On Wed, Mar 17, 2021 at 1:35 PM Richard Smith <[email protected]>
wrote:

> On Wed, Mar 17, 2021 at 10:25 AM Arthur O'Dwyer via SG10 <
> [email protected]> wrote:
>
>> At the EWG telecon today, I was convinced that P2266 "Simpler implicit
>> move" <https://isocpp.org/files/papers/P2266R1.html> needs a
>> feature-test macro.
>>
>> My question is, what should this feature-test macro's name be?  I asked
>> EWG for suggestions and the answer was "not here, go ask SG10."
>>
>> I propose
>> #define __cpp_simpler_implicit_move [whatever]
>>
>> where my understanding is that `[whatever]` will end up being set to the
>> date of the paper's adoption into the working draft.
>>
>> Ship it?
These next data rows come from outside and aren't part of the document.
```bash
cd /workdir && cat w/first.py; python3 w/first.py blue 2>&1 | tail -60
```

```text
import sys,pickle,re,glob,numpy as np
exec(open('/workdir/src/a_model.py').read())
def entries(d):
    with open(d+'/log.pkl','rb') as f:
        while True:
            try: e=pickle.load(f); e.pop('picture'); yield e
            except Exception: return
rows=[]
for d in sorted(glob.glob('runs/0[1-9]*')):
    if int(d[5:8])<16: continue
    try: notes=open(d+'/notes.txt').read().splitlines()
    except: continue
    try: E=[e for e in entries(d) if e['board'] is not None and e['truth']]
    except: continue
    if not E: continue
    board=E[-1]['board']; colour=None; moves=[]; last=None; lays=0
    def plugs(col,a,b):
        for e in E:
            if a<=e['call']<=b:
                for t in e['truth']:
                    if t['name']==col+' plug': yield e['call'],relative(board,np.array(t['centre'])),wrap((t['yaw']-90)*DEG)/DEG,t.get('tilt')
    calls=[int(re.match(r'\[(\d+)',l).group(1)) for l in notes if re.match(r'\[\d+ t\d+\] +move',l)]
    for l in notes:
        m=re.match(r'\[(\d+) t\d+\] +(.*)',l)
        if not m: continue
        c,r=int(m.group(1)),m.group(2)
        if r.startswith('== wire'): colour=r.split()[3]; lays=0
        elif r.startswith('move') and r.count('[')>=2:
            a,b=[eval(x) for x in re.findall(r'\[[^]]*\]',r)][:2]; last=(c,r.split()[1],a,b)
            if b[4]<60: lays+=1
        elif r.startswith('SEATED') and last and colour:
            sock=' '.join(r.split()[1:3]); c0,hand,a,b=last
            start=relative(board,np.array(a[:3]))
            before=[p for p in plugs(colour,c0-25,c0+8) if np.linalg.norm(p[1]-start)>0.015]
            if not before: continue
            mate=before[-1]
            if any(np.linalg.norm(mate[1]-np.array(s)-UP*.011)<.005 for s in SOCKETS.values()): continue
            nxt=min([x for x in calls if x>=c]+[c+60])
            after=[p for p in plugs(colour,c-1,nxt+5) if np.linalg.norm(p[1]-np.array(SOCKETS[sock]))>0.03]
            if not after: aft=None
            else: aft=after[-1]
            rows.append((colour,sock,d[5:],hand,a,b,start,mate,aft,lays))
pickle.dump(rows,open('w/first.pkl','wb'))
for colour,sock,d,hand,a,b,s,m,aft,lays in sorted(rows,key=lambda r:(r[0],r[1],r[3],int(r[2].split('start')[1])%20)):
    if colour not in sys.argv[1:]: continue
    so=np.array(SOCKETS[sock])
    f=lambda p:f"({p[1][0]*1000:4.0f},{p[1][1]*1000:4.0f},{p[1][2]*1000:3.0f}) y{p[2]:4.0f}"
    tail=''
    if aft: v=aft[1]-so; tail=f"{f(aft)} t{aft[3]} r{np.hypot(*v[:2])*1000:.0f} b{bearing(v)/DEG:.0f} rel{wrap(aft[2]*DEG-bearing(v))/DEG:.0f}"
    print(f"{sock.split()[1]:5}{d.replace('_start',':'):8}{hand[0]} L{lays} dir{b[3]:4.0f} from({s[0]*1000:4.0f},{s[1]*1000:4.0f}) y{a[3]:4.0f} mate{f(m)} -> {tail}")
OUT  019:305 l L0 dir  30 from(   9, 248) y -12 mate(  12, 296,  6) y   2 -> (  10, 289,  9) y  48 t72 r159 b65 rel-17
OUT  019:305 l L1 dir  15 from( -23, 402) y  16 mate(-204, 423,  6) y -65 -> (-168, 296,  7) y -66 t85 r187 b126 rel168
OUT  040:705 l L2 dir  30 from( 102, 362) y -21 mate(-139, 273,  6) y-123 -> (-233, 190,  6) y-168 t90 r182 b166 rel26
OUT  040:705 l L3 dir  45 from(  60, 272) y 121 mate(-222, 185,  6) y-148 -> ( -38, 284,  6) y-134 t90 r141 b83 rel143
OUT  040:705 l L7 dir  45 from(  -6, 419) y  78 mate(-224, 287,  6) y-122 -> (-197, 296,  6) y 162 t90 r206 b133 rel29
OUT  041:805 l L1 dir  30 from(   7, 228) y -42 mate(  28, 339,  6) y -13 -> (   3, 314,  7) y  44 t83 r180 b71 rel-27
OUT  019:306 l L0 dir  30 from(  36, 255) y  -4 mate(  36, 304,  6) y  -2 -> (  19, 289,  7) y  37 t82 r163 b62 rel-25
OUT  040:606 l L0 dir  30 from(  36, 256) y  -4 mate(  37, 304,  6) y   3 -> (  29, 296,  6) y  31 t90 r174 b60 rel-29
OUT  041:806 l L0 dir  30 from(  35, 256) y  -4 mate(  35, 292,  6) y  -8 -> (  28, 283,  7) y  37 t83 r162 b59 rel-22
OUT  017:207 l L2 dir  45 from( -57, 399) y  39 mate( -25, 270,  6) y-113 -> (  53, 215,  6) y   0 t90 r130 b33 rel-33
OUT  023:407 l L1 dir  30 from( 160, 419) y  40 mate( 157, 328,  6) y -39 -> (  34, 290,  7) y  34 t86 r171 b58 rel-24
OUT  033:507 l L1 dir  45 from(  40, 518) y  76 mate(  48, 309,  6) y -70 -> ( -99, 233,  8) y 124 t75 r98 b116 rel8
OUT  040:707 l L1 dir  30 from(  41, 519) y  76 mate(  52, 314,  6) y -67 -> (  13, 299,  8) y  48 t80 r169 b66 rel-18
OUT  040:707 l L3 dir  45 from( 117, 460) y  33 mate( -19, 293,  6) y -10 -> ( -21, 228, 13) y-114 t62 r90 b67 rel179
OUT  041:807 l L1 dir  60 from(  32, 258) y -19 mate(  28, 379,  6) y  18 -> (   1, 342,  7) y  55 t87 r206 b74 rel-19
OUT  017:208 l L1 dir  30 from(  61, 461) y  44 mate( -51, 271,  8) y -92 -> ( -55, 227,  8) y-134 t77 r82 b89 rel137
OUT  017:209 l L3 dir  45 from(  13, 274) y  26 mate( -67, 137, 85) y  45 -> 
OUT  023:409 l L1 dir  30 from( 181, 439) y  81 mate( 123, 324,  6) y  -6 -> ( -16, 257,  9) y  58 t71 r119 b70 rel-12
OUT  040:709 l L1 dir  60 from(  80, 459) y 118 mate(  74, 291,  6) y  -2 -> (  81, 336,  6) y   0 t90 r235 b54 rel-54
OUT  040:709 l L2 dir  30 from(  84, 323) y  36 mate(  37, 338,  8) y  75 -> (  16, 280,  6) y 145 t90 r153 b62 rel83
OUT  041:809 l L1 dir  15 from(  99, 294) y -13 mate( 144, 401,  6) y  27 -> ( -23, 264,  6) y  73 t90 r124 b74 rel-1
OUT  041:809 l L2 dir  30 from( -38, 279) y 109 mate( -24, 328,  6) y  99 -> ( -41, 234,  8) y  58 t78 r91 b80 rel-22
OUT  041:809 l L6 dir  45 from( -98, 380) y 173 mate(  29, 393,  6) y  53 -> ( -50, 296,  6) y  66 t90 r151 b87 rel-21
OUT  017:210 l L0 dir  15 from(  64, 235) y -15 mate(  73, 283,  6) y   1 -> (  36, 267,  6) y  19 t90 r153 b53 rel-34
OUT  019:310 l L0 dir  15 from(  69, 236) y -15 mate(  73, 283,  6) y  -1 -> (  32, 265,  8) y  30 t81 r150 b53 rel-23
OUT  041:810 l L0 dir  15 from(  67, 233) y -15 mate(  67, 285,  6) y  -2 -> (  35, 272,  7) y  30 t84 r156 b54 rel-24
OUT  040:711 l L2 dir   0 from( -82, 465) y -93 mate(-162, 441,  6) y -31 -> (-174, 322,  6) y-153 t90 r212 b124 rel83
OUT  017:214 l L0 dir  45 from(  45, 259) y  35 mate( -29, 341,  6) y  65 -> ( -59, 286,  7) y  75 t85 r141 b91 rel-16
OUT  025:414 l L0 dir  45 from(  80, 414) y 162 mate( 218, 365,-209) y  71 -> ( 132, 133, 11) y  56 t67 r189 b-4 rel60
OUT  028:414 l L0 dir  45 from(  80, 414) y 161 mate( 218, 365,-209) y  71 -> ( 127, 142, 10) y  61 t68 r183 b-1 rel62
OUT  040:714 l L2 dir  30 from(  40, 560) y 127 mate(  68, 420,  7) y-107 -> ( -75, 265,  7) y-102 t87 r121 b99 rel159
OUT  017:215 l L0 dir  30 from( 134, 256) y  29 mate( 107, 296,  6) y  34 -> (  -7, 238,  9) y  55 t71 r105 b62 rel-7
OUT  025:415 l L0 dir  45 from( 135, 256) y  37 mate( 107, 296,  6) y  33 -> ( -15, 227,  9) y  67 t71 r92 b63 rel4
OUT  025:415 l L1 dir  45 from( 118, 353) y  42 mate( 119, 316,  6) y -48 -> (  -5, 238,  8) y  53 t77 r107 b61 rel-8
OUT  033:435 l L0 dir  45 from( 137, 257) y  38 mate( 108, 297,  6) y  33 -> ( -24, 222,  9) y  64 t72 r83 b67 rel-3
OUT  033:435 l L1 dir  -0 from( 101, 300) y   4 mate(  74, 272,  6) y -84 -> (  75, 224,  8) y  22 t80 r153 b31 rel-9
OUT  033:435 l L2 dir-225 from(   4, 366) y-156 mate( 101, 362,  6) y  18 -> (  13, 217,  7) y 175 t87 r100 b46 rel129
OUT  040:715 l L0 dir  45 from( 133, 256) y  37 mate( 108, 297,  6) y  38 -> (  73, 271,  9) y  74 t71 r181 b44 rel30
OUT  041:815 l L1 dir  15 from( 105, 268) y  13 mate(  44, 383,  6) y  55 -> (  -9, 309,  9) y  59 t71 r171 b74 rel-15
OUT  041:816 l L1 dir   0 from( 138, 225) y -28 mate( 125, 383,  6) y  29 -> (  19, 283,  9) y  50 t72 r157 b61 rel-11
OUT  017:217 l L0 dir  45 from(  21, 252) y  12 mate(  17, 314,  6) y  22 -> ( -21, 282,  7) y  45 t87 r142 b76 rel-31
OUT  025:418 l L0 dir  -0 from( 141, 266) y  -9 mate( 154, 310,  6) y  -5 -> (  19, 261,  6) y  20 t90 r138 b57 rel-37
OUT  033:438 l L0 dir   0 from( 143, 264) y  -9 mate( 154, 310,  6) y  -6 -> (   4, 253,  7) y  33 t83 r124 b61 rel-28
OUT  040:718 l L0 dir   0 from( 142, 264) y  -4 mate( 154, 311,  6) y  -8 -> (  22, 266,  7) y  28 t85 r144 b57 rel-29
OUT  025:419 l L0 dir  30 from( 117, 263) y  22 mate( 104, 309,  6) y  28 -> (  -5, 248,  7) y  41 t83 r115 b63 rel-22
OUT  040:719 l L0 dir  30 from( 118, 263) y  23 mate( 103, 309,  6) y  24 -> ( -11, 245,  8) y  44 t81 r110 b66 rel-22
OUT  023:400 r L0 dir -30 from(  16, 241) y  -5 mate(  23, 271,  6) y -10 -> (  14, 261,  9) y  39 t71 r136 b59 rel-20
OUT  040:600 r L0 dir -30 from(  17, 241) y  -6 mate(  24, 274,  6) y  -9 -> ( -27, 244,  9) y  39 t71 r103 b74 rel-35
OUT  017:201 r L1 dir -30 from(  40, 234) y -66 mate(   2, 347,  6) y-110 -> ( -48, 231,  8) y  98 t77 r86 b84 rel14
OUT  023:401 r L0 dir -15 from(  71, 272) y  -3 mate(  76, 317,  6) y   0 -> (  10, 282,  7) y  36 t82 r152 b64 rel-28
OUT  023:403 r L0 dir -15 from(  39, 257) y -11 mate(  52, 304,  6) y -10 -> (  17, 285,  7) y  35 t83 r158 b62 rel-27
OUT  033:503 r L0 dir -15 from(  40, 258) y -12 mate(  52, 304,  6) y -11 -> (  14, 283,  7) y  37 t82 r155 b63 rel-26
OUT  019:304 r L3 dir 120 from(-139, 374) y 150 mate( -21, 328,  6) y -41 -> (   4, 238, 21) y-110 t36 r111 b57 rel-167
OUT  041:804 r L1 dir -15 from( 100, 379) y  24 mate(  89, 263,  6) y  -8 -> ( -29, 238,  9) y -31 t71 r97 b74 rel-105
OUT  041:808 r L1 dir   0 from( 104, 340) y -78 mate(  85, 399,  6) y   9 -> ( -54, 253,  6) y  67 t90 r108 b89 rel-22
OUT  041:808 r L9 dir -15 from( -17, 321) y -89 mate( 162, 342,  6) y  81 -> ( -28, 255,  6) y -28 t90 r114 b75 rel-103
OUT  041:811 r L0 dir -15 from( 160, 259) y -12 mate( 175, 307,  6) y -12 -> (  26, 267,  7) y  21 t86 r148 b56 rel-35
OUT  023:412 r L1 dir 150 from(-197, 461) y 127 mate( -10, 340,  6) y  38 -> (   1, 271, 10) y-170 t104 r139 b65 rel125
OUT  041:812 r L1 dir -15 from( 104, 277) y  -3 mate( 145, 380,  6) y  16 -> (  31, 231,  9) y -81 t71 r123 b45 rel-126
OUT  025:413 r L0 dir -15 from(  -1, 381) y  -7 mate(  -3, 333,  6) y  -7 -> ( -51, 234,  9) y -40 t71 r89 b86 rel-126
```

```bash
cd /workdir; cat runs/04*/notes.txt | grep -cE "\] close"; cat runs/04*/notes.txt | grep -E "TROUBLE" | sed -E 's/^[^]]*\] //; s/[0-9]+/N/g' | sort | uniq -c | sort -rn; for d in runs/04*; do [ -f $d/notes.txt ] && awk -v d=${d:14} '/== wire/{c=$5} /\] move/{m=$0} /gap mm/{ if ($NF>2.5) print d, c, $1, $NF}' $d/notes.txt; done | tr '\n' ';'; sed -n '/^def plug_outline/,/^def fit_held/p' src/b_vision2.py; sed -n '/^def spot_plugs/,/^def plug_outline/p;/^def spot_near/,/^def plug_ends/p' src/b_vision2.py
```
Or does anyone have relevant thoughts on naming?
>>
>
> I think a name with a comparative ("simpler") will age badly. I'd suggest
> we either call this __cpp_implicit_move, or perhaps bump the value
> of __cpp_rvalue_references.
>

My second choice is `__cpp_move_eligible`, since this introduces that term
of art into the standard.
The feature has nothing to do with rvalue references per se.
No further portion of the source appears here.